Pensate a una famiglia. Padre, madre, fratello o sorella e qualche amico. Due famiglie, in realtà. Pensate alla gioia con cui viene accolta la notizia che le loro figlie, sorelle, amiche sono state liberate. Poi pensate ai dirimpettai, alle persone che abitano nello stesso palazzo o magari al panettiere, Nando, che come prepara il pane lui, nessuno. Il commento più frequente potrebbe essere meno male che sono tornate a casa oppure povere ragazze o siamo contenti per le loro famiglie. Ci scappa anche un potevano starsene a casa loro, ma bonario, pronunciato da nonno Vincenzo o dalla zia Giulia.
Già all’altezza dell’edicola i commenti cambiano tono. Chi va a comprare il giornale, forse Giusto ed Elvira per primi, nel leggere la notizia scuotono il capo alla cifra presunta del riscatto e si lasciano sfuggire un insulto a fior di labbra. No, non possono essere Giusto e sua moglie, appartengono a una generazione per cui gli insulti vanno solo pensati. Forse quegli altri due lì, più giovani, Davide e Marco o Stefania, mentre andavano a piedi al lavoro e guardavano distrattamente i titoli. Giuseppe, l’edicolante, non li ha mai visti acquistare un quotidiano, sbirciano appena. Ai confini del paese gli insulti sono aumentati, ma questa volta non si riferiscono al riscatto, sono rivolti alle due ragazze e diventano fiume appena lambiscono quel luogo non luogo, ad alta velocità e bassissima responsabilità, che è la rete. Più o meno come sarà successo tra ieri e oggi nel caso di Greta Ramelli e Vanessa Marzullo.

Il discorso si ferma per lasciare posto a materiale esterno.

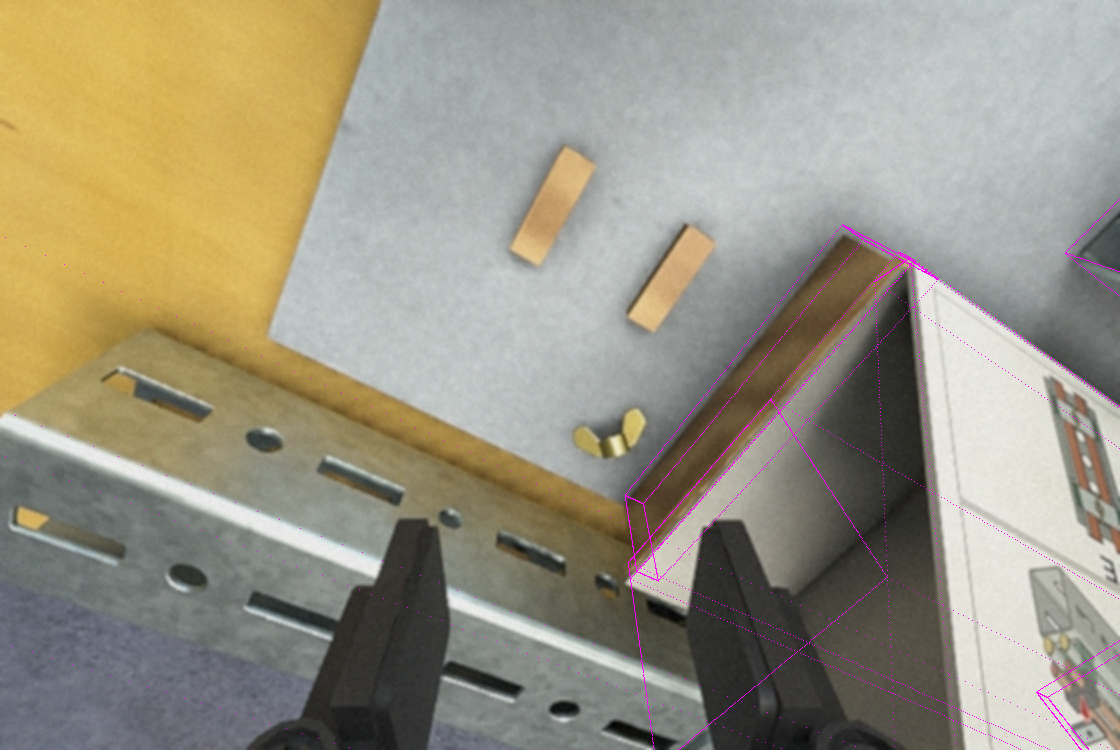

Non riporto gli insulti, non vi dico neanche di andarli a leggere, siete perfettamente in grado di immaginarli; anzi no, leggeteli, potrei sempre esagerare: è sufficiente scorrere i commenti dei quotidiani on-line che hanno riportato la notizia. C’è persino chi si è sentito turbato dal fatto che, scese dall’aereo, le due ragazze si fossero protette con il cappuccio, troppo simili nell’aspetto a donne con il capo coperto per motivi culturali e religiosi. Come non fossero state prigioniere, stanche e spaventate o la pista d’atterraggio probabilmente ingombra di auto di Stato, carabinieri e magari avessero un paio di potenti riflettori puntati addosso per consentire le riprese televisive.
Non è una questione di opinioni sulla vicenda o risultanze investigative. Si può pensare, dire e scrivere che le cooperanti italiane hanno cercato di svolgere un compito umanitario oppure che sono state delle incoscienti, manovrate, impreparate o avessero finalità ulteriori non dichiarate, è legittimo. Per il resto non c’è niente da fare, appena eventi un po’ controversi hanno per soggetti donne, sembrano azionare una gigantesca catapulta che riporta taluni, sulla soglia delle caverne, producendo come massima sintesi di vicende complesse, epiteti a sfondo sessista. E non si tratta di pochi, trascurabili casi. Ma non appartenevamo alla civiltà che rispetta e valorizza la componente femminile dell’umanità, anziché coprirla, venderla o farla esplodere, da bambina, nei mercati?